Built on skewed perspective and chock-full of detail, this piece is slightly unsettling to look at.
Lucia Li is a remarkable artist with vision and insight.
Edie Christensen
Throughout my portfolio, I investigated the relationship we, as humans, have with our environment. Towards the end, my focus narrowed onto “give and take” and how humans fit into this natural order.
This digital artwork accompanies another traditional illustration that visualizes an animal food web, emphasizing its balanced, elegant nature. In contrast, this piece demonstrates humanity’s dominant role in these patterns of consumption — the humans sit menacingly large, picking from every level of the food web, and gorging themselves in excess (on both animals and.. people?). In the back, mounted on the wall, are the animals from the food web, though this time they are stiff and stuffed, staring vacantly at the viewer.

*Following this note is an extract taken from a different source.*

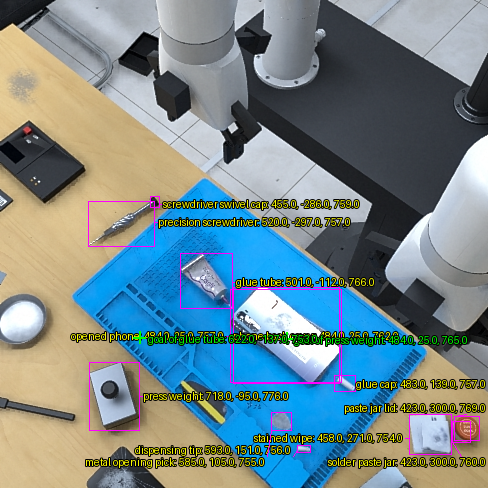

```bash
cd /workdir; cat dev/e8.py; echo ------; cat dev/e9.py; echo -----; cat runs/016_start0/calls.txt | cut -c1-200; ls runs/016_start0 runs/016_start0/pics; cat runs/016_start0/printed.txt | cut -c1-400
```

While for my previous piece, I took great care to plan out the composition and establish a nice flow throughout the illustration, I stuffed this one with as many details as possible. As a result, the piece as a whole feels a bit uncomfortable due to the sheer density of visual information. Upon closer inspection, however, many “easter eggs” pop out — every inch is meticulously rendered and thought-out. As a result, out of all the pieces in my portfolio, this took the longest, by far. 
Edie Christensen
Lucia Li is a remarkable artist with vision and insight. Her artwork is part of her broader investigation of the environment, physical impacts, social, and her personal reflection of it. As a group, we explored the intention of each artist in their investigation as well as critiquing the final result as well as the progressive art as it led up to the final artwork. I feel this was one of the most important elements of our classroom activities. We discussed symbols, changing canvas formats, different perspectives, composition, and visual elements such as more contrast or emphasis and how various students perceived the artwork. Students discussed if it was clear to them or, in some way, the artwork needed more work. The critiques facilitated more revisions and furthered the process. The students had access to many different art materials in class and were supplied with their own sets in either watercolors or acrylics. A cart with art supplies was brought out every day. Different sizes of canvas and paper were made available. Lucia and the other students were encouraged to experiment; most of the class time was studio time, used for independent art-making. Several students, including Lucia, brought their computers to class every day to work on their art. Above all, the students were encouraged to create a portfolio that expressed their own vision and voice. Lucia, with her excellent skill, did that. Her artwork is original; her symbols of using the angry animals mounted as trophies and garments of status create a powerful commentary of her voice. I learned from Lucia and other highly creative students to allow the students the freedom to explore their ideas, have open-ended commentary, and allow the students to revise their artwork by looking at it in a group setting, with the artist making the final evaluation after our class discussions.